Wat we op deze manieren communiceren gaat soms ook dieper: denk aan een
vriendelijke blik die je heel diep van binnen kan 'raken'.
Het vrolijke 'gesprek'
Terwijl ik dit schrijf, moet ik denken aan dat voorval met een voor mij onbekend gezin op een zondag in de kerk. Ze zaten een stuk of vier rijen voor me en een stuk meer naar rechts.

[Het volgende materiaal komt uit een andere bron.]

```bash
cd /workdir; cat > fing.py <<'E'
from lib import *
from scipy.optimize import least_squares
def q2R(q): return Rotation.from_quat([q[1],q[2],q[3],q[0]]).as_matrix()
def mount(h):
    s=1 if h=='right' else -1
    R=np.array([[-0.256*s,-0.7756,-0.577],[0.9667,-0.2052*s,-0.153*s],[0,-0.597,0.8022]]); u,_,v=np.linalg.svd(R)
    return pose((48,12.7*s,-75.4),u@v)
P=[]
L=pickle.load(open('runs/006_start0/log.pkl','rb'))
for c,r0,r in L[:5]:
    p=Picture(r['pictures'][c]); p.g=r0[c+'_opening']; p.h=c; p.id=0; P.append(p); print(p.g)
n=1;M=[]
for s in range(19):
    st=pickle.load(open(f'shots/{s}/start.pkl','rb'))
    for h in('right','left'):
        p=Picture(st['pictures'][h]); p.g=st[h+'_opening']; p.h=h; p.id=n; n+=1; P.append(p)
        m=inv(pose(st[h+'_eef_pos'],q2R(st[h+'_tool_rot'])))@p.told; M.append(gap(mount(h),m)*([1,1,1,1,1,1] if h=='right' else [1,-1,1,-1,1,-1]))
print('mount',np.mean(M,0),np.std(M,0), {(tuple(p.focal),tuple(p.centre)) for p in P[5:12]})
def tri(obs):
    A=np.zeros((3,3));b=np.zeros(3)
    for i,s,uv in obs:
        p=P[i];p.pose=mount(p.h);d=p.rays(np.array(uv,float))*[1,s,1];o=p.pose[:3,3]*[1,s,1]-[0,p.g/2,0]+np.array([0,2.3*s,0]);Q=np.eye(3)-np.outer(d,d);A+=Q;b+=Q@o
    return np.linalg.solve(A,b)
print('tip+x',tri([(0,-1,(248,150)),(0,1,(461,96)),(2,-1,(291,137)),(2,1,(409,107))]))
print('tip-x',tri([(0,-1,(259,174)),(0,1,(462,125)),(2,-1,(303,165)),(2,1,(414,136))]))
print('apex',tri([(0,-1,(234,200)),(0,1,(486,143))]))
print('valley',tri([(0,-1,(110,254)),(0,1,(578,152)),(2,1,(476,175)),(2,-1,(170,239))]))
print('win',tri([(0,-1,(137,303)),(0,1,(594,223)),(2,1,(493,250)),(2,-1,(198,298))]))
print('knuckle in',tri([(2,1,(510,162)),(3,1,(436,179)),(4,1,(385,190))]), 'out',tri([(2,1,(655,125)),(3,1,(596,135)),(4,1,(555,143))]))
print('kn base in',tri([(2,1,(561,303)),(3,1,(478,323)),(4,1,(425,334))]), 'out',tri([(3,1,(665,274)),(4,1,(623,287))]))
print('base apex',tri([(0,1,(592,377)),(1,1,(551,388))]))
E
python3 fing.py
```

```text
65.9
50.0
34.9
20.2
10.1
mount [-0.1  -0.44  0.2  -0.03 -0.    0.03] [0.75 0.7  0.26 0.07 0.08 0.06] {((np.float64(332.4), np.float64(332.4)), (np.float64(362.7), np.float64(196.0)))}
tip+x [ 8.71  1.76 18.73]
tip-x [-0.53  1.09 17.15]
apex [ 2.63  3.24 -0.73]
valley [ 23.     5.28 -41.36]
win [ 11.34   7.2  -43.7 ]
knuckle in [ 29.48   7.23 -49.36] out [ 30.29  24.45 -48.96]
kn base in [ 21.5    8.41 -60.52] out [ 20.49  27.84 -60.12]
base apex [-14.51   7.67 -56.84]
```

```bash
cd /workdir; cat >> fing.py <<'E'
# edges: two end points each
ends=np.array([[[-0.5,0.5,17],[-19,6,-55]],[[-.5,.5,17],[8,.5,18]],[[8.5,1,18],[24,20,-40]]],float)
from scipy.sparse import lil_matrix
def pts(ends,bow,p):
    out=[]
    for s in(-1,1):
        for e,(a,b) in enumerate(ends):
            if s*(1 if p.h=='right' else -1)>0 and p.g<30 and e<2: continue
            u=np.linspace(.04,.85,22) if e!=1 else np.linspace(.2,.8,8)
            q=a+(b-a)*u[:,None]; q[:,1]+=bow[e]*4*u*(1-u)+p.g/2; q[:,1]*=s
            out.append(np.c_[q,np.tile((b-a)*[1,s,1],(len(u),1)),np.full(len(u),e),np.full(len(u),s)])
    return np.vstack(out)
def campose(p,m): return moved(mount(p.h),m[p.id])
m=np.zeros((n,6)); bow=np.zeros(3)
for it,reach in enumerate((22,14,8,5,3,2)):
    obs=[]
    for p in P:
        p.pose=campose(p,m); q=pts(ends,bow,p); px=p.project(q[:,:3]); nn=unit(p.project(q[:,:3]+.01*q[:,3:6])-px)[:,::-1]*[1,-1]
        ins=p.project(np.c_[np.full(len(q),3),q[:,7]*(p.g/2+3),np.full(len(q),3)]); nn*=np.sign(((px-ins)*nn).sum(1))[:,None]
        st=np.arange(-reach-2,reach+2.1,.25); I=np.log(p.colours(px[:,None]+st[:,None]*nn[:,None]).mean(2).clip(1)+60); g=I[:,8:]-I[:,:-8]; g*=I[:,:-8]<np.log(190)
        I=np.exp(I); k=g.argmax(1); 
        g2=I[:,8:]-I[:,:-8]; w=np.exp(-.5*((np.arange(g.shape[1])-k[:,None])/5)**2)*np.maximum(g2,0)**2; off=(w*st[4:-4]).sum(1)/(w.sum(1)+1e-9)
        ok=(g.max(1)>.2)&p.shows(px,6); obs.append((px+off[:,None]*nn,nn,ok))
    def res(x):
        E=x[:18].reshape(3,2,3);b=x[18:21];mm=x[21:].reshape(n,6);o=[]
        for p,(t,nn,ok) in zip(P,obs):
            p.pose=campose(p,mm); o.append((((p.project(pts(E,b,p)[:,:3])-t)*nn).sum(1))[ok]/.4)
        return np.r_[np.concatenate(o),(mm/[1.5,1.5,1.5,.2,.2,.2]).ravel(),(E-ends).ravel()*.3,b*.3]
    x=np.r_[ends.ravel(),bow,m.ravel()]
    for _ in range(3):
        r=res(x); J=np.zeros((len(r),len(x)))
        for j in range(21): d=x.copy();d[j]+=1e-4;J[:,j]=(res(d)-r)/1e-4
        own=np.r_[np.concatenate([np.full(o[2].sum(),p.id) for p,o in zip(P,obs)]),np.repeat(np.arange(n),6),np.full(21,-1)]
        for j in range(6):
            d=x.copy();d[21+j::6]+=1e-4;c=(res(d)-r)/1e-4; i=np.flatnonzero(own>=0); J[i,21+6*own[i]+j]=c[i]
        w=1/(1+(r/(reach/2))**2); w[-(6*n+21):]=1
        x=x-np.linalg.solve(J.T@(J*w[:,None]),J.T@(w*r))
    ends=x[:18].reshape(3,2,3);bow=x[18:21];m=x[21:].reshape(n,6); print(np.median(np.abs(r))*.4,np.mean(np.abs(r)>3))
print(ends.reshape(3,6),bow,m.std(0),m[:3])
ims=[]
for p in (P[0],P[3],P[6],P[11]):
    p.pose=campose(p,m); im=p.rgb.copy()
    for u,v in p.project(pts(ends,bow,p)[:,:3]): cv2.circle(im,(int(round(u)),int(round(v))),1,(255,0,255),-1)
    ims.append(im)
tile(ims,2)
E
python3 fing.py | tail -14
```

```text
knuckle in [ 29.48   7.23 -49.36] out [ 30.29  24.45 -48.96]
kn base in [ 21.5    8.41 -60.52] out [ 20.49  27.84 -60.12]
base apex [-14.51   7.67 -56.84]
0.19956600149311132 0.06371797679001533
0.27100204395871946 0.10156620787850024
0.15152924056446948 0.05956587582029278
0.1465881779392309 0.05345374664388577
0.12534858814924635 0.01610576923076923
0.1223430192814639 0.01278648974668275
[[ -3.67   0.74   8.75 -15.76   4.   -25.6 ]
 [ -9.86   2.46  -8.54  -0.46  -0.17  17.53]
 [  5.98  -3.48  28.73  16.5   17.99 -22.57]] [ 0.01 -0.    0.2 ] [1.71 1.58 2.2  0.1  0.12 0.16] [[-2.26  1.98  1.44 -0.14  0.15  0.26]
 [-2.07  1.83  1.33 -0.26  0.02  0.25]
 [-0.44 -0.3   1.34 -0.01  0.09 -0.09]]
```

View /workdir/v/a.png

Bij moeder op schoot zat een peuter die zich een beetje verveelde. Op een gegeven moment keek hij over de schouder van moeder en tussen allerlei andere hoofden door, recht in mijn gezicht. Ik probeerde met liefde naar hem te kijken en gaf hem een knikje: "fijn, dat je er bent". Ogenblikkelijk werd hij verlegen en verborg zich achter z'n moeder. Ik deed mee met zijn gevoel, en verborg m'n gezicht achter de liturgie. Heel voorzichtig keken we beiden met één oog om 'n hoekje. Ik zag de verbazing op z'n gezichtje, omdat ik ook m'n gezicht had verborgen. Hij werd daardoor iets driester, en keek iets langer voor hij weer wegdook. Ook ik keek iets langer. Steeds meer won de nieuwsgierigheid het van de verlegenheid. Het werd een leuk spel. We werden een beetje als vriendjes. Hij genoot zichtbaar van hoe ik verschillende uitdrukkingen op m'n gezicht trok. En ook ik genoot van dit speelse joch. Na afloop van de samenkomst bij de koffietafel kwam ik de moeder tegen - met het jochie nog op haar arm. Gelijk groette hij mij enthousiast, tot grote verbazing van z'n moeder. Zij: "oh,..., dat doet_ie anders nooit; hij is altijd zo verlegen..." Waarop ik laconiek reageerde: "ja, maar we hebben net tijdens de dienst zó fijn zitten kletsen en spelen samen..." Ik zag een heel groot vraagteken op haar voorhoofd, en heb dus maar even uitgelegd wat er gebeurd was.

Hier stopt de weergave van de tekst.